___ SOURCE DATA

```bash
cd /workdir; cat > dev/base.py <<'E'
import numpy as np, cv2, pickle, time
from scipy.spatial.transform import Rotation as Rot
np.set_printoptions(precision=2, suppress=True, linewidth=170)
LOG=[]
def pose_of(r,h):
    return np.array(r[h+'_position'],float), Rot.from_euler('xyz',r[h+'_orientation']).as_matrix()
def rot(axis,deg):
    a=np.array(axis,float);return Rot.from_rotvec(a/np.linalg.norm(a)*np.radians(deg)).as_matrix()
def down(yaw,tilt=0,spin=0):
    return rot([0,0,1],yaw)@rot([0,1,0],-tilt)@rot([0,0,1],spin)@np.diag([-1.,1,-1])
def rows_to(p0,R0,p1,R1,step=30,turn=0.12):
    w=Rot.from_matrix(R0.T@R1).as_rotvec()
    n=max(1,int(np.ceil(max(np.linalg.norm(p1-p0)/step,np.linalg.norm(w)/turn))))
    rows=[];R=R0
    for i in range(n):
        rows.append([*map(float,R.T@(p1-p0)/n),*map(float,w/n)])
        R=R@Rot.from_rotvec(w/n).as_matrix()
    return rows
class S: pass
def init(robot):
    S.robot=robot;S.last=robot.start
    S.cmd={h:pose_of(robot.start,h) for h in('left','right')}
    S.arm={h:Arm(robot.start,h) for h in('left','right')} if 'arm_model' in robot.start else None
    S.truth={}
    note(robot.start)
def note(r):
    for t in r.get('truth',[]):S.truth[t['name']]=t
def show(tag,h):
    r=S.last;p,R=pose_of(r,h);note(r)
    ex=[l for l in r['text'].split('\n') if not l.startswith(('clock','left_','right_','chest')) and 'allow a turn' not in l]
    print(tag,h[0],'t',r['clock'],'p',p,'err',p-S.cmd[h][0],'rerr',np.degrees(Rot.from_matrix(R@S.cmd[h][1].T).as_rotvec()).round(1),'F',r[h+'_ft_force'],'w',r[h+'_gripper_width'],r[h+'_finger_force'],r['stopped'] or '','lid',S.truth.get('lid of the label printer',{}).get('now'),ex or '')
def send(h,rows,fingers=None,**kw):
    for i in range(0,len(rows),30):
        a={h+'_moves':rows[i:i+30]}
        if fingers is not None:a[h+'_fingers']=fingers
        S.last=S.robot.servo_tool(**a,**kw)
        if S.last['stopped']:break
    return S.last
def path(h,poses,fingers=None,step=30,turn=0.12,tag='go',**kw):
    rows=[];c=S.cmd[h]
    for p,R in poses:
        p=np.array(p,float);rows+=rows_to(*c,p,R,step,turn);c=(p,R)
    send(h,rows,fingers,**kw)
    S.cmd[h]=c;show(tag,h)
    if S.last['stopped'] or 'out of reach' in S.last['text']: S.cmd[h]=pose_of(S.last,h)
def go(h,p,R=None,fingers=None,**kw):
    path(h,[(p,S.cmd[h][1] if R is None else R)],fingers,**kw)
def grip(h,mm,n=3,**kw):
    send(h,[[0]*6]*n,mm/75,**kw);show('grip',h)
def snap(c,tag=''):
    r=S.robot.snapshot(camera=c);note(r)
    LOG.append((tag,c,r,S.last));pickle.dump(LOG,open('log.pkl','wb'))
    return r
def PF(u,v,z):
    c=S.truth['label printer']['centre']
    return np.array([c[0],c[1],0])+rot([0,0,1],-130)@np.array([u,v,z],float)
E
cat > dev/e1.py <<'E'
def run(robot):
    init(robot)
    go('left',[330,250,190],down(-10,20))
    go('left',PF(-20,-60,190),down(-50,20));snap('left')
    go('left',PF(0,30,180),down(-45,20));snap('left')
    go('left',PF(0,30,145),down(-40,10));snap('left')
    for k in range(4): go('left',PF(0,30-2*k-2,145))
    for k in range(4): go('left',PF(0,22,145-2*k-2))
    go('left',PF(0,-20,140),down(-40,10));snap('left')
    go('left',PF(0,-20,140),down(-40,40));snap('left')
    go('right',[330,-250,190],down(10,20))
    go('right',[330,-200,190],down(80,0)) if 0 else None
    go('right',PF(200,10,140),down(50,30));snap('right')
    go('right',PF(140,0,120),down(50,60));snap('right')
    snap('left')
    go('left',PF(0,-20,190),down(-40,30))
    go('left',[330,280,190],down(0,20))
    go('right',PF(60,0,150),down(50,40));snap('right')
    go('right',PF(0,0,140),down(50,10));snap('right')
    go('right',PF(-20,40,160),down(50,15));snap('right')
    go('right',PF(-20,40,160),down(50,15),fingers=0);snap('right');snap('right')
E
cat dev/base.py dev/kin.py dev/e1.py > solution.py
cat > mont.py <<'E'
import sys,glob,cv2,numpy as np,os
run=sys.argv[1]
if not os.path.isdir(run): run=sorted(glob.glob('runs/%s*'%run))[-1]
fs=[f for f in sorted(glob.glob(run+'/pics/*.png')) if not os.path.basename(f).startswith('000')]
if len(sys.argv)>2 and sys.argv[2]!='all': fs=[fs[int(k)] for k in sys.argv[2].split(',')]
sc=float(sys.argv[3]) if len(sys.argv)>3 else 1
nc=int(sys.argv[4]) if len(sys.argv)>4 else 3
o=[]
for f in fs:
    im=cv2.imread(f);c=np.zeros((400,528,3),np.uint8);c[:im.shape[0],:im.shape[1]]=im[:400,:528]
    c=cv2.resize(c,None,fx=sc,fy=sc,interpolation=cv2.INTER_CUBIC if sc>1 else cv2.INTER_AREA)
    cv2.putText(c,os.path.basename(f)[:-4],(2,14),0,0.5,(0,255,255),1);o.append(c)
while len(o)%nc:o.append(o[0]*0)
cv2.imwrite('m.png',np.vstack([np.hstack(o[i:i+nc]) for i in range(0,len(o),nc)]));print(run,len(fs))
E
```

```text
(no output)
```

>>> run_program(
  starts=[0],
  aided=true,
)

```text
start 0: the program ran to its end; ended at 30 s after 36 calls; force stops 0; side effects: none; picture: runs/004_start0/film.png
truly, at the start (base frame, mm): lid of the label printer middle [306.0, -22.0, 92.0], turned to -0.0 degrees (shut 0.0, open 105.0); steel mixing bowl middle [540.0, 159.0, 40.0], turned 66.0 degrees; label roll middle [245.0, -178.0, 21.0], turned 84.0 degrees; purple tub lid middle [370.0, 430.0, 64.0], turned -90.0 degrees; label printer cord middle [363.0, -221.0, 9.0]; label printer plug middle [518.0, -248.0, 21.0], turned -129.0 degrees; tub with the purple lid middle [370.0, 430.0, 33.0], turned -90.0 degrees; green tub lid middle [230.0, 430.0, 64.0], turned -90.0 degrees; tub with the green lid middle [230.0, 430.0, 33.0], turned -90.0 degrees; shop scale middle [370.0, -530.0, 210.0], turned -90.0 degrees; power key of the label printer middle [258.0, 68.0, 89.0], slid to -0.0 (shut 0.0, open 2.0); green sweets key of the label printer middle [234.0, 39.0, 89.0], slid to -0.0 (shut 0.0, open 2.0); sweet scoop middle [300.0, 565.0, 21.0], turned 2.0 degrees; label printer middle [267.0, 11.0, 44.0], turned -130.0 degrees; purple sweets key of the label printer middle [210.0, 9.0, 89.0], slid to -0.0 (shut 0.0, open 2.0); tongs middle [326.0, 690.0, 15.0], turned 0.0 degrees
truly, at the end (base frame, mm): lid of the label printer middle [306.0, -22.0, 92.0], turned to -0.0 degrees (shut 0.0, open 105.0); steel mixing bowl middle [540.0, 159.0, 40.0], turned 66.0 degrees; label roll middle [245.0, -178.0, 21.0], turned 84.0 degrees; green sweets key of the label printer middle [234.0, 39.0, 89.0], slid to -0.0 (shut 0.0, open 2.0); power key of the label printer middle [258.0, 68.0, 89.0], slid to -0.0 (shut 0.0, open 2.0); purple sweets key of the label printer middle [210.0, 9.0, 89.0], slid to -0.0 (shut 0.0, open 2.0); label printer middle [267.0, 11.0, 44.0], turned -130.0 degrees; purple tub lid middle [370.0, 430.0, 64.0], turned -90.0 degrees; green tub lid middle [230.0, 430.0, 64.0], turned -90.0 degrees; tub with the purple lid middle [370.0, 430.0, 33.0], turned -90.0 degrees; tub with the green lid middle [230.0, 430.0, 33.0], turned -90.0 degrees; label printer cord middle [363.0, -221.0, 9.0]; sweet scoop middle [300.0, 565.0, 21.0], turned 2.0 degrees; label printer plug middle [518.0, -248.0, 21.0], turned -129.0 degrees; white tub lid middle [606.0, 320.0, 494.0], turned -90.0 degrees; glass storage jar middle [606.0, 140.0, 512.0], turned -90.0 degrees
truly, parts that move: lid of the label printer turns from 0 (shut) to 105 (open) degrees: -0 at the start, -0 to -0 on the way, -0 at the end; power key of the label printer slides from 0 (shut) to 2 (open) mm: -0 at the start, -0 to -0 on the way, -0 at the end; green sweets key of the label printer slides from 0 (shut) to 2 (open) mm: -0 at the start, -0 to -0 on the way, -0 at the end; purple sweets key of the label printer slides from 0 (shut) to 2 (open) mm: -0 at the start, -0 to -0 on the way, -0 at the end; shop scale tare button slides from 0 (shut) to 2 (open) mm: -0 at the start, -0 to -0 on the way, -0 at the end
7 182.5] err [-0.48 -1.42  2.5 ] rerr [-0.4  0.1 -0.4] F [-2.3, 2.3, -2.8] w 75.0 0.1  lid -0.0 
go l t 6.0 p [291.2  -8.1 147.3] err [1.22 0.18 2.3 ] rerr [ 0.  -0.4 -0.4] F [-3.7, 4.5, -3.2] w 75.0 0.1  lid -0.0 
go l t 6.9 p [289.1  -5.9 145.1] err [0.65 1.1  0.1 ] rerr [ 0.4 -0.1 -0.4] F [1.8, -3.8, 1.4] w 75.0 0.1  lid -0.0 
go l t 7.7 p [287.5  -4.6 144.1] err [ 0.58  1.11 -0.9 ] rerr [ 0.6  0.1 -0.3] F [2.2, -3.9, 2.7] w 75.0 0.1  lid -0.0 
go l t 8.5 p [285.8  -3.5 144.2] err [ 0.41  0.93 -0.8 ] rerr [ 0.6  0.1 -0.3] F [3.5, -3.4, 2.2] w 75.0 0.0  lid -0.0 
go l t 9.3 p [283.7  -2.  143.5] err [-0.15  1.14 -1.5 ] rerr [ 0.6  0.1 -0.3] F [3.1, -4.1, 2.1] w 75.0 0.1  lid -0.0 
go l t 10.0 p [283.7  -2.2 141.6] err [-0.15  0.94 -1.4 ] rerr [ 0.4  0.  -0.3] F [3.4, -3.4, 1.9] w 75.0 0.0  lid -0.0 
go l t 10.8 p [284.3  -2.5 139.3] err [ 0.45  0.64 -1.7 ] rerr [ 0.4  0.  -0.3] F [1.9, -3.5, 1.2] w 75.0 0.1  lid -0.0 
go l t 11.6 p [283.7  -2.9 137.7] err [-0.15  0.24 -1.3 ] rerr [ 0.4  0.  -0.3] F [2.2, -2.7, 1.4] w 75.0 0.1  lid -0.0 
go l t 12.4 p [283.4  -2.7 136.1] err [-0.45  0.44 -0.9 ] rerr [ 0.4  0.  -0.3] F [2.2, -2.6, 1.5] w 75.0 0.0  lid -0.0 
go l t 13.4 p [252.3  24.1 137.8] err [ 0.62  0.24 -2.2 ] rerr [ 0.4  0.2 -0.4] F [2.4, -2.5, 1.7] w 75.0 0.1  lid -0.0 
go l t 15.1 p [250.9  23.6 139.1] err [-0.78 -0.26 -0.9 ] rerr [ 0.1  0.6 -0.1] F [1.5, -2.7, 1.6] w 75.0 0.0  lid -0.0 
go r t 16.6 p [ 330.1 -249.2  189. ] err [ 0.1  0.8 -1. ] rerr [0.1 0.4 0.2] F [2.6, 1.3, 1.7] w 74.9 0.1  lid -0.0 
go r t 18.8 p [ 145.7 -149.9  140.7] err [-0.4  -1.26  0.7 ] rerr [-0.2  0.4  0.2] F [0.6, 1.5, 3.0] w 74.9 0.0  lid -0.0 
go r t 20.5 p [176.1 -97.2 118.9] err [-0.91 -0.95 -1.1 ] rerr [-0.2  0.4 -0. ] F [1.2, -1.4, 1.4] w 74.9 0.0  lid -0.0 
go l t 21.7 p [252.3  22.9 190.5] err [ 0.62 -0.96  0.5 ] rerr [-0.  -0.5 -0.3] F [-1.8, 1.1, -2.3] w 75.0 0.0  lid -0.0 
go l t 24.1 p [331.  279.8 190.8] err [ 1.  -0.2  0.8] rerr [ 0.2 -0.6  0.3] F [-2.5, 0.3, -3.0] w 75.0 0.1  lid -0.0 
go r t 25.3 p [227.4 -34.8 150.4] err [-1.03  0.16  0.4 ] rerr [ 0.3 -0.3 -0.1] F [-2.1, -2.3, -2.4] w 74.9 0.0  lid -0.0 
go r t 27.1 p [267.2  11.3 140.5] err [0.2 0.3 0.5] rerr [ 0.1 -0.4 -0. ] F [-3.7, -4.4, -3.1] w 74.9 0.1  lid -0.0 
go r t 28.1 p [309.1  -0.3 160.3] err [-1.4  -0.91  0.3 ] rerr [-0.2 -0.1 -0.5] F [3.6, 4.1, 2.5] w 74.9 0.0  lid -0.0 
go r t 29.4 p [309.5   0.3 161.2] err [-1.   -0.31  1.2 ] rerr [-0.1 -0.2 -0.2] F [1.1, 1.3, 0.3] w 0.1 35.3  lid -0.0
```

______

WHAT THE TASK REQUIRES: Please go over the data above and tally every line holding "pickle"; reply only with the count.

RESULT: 2